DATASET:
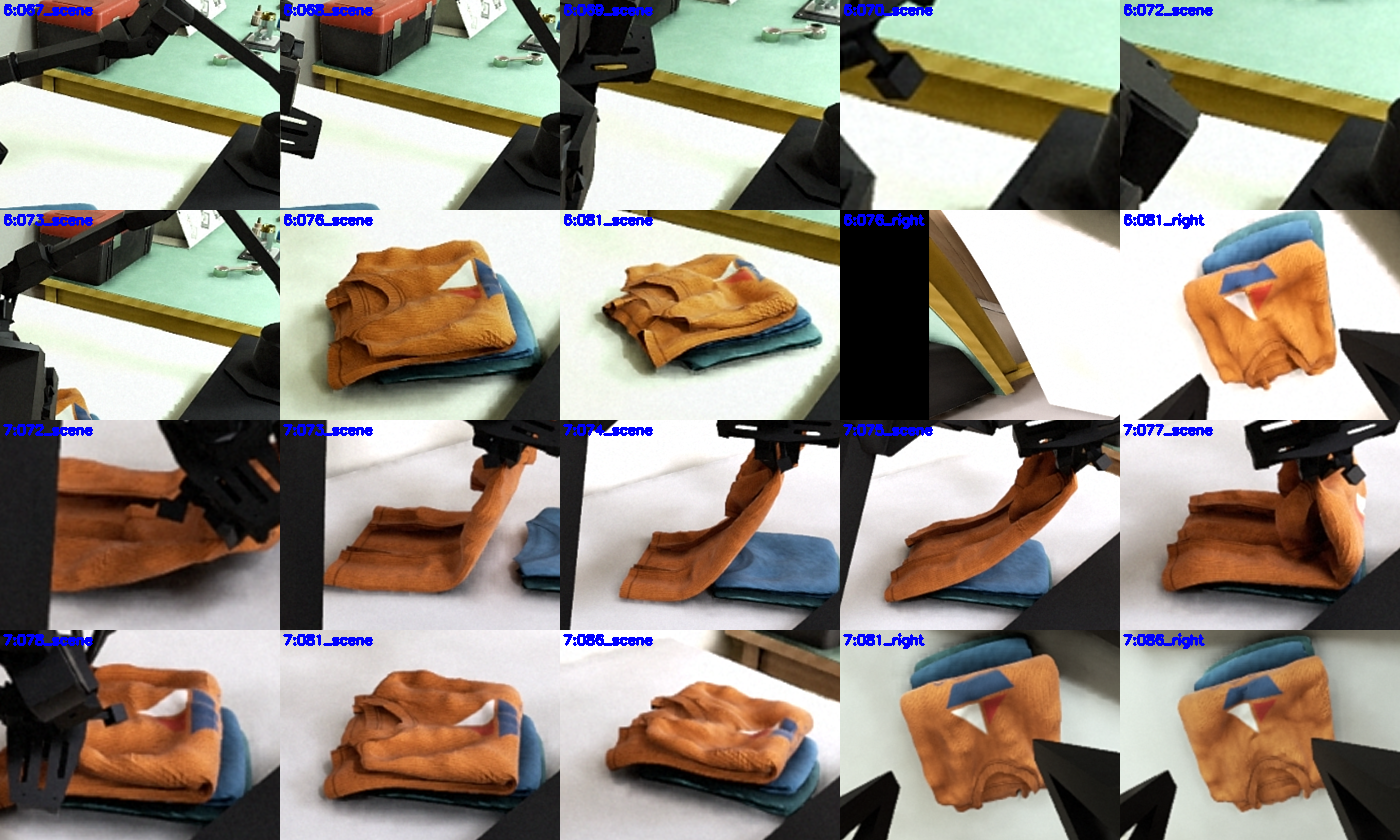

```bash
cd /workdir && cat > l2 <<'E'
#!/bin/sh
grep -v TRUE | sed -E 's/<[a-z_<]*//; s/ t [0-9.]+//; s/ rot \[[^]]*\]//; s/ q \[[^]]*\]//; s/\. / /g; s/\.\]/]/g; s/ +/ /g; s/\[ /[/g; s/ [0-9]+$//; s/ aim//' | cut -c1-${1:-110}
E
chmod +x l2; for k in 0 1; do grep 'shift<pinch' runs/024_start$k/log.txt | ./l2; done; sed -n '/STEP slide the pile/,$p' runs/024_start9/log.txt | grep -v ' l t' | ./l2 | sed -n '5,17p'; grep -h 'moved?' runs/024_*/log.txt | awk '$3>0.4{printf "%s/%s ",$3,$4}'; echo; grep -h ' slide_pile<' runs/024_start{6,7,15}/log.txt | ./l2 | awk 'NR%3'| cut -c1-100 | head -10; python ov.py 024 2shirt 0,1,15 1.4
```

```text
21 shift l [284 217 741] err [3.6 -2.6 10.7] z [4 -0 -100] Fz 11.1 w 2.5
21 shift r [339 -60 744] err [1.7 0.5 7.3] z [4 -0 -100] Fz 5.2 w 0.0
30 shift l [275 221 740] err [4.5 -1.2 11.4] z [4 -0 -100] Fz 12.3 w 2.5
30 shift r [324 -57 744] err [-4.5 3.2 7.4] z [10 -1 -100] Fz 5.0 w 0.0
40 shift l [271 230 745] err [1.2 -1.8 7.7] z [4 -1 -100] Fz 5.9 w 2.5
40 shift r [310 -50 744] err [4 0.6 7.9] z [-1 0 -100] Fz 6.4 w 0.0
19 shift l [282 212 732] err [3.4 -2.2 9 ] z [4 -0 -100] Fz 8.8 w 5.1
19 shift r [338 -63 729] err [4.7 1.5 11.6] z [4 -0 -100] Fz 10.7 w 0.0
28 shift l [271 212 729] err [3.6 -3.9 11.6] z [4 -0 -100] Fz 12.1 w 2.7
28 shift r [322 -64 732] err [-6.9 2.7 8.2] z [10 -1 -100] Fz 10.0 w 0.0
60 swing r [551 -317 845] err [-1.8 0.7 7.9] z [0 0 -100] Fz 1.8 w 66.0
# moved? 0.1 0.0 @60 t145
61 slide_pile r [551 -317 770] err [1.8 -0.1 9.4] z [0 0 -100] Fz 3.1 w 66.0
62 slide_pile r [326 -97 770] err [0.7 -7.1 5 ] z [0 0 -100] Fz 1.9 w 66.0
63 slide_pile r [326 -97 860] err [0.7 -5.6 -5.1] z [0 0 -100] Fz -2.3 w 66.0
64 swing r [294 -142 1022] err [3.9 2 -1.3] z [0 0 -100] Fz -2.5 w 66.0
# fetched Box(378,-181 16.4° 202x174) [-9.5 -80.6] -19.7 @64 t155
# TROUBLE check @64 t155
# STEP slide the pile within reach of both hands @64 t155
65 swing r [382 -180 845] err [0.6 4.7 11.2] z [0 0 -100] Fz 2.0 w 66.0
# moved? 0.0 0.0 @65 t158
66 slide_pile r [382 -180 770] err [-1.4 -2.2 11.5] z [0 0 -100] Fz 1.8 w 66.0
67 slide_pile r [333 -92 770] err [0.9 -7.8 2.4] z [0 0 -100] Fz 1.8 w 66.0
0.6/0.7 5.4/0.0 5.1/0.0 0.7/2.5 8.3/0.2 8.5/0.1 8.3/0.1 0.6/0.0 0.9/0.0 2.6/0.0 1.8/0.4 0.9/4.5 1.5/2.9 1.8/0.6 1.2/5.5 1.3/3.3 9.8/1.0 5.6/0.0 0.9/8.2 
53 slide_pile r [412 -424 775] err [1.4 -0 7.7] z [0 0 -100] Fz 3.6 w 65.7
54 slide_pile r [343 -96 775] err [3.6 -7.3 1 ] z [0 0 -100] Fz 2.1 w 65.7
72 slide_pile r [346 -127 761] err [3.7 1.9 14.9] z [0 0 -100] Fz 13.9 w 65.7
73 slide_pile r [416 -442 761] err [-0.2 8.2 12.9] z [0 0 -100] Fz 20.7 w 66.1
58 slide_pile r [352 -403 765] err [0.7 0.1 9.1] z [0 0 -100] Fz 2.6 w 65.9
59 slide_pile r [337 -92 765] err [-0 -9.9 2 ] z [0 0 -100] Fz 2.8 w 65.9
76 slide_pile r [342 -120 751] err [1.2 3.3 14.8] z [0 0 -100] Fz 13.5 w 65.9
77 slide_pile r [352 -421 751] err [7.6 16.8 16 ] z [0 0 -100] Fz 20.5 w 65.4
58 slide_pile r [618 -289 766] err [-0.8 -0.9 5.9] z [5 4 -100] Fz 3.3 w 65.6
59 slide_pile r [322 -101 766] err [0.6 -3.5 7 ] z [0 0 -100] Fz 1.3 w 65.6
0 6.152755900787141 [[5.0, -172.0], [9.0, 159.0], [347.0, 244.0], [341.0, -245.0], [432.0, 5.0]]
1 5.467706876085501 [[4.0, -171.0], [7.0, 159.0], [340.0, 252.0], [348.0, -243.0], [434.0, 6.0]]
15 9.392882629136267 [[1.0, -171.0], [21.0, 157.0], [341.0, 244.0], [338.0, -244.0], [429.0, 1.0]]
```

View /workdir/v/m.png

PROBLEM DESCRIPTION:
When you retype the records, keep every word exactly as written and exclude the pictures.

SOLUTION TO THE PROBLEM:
```bash
cd /workdir && cat > l2 <<'E'
#!/bin/sh
grep -v TRUE | sed -E 's/<[a-z_<]*//; s/ t [0-9.]+//; s/ rot \[[^]]*\]//; s/ q \[[^]]*\]//; s/\. / /g; s/\.\]/]/g; s/ +/ /g; s/\[ /[/g; s/ [0-9]+$//; s/ aim//' | cut -c1-${1:-110}
E
chmod +x l2; for k in 0 1; do grep 'shift<pinch' runs/024_start$k/log.txt | ./l2; done; sed -n '/STEP slide the pile/,$p' runs/024_start9/log.txt | grep -v ' l t' | ./l2 | sed -n '5,17p'; grep -h 'moved?' runs/024_*/log.txt | awk '$3>0.4{printf "%s/%s ",$3,$4}'; echo; grep -h ' slide_pile<' runs/024_start{6,7,15}/log.txt | ./l2 | awk 'NR%3'| cut -c1-100 | head -10; python ov.py 024 2shirt 0,1,15 1.4
```

```text
21 shift l [284 217 741] err [3.6 -2.6 10.7] z [4 -0 -100] Fz 11.1 w 2.5
21 shift r [339 -60 744] err [1.7 0.5 7.3] z [4 -0 -100] Fz 5.2 w 0.0
30 shift l [275 221 740] err [4.5 -1.2 11.4] z [4 -0 -100] Fz 12.3 w 2.5
30 shift r [324 -57 744] err [-4.5 3.2 7.4] z [10 -1 -100] Fz 5.0 w 0.0
40 shift l [271 230 745] err [1.2 -1.8 7.7] z [4 -1 -100] Fz 5.9 w 2.5
40 shift r [310 -50 744] err [4 0.6 7.9] z [-1 0 -100] Fz 6.4 w 0.0
19 shift l [282 212 732] err [3.4 -2.2 9 ] z [4 -0 -100] Fz 8.8 w 5.1
19 shift r [338 -63 729] err [4.7 1.5 11.6] z [4 -0 -100] Fz 10.7 w 0.0
28 shift l [271 212 729] err [3.6 -3.9 11.6] z [4 -0 -100] Fz 12.1 w 2.7
28 shift r [322 -64 732] err [-6.9 2.7 8.2] z [10 -1 -100] Fz 10.0 w 0.0
60 swing r [551 -317 845] err [-1.8 0.7 7.9] z [0 0 -100] Fz 1.8 w 66.0
# moved? 0.1 0.0 @60 t145
61 slide_pile r [551 -317 770] err [1.8 -0.1 9.4] z [0 0 -100] Fz 3.1 w 66.0
62 slide_pile r [326 -97 770] err [0.7 -7.1 5 ] z [0 0 -100] Fz 1.9 w 66.0
63 slide_pile r [326 -97 860] err [0.7 -5.6 -5.1] z [0 0 -100] Fz -2.3 w 66.0
64 swing r [294 -142 1022] err [3.9 2 -1.3] z [0 0 -100] Fz -2.5 w 66.0
# fetched Box(378,-181 16.4° 202x174) [-9.5 -80.6] -19.7 @64 t155
# TROUBLE check @64 t155
# STEP slide the pile within reach of both hands @64 t155
65 swing r [382 -180 845] err [0.6 4.7 11.2] z [0 0 -100] Fz 2.0 w 66.0
# moved? 0.0 0.0 @65 t158
66 slide_pile r [382 -180 770] err [-1.4 -2.2 11.5] z [0 0 -100] Fz 1.8 w 66.0
67 slide_pile r [333 -92 770] err [0.9 -7.8 2.4] z [0 0 -100] Fz 1.8 w 66.0
0.6/0.7 5.4/0.0 5.1/0.0 0.7/2.5 8.3/0.2 8.5/0.1 8.3/0.1 0.6/0.0 0.9/0.0 2.6/0.0 1.8/0.4 0.9/4.5 1.5/2.9 1.8/0.6 1.2/5.5 1.3/3.3 9.8/1.0 5.6/0.0 0.9/8.2 
53 slide_pile r [412 -424 775] err [1.4 -0 7.7] z [0 0 -100] Fz 3.6 w 65.7
54 slide_pile r [343 -96 775] err [3.6 -7.3 1 ] z [0 0 -100] Fz 2.1 w 65.7
72 slide_pile r [346 -127 761] err [3.7 1.9 14.9] z [0 0 -100] Fz 13.9 w 65.7
73 slide_pile r [416 -442 761] err [-0.2 8.2 12.9] z [0 0 -100] Fz 20.7 w 66.1
58 slide_pile r [352 -403 765] err [0.7 0.1 9.1] z [0 0 -100] Fz 2.6 w 65.9
59 slide_pile r [337 -92 765] err [-0 -9.9 2 ] z [0 0 -100] Fz 2.8 w 65.9
76 slide_pile r [342 -120 751] err [1.2 3.3 14.8] z [0 0 -100] Fz 13.5 w 65.9
77 slide_pile r [352 -421 751] err [7.6 16.8 16 ] z [0 0 -100] Fz 20.5 w 65.4
58 slide_pile r [618 -289 766] err [-0.8 -0.9 5.9] z [5 4 -100] Fz 3.3 w 65.6
59 slide_pile r [322 -101 766] err [0.6 -3.5 7 ] z [0 0 -100] Fz 1.3 w 65.6
0 6.152755900787141 [[5.0, -172.0], [9.0, 159.0], [347.0, 244.0], [341.0, -245.0], [432.0, 5.0]]
1 5.467706876085501 [[4.0, -171.0], [7.0, 159.0], [340.0, 252.0], [348.0, -243.0], [434.0, 6.0]]
15 9.392882629136267 [[1.0, -171.0], [21.0, 157.0], [341.0, 244.0], [338.0, -244.0], [429.0, 1.0]]
```

View /workdir/v/m.png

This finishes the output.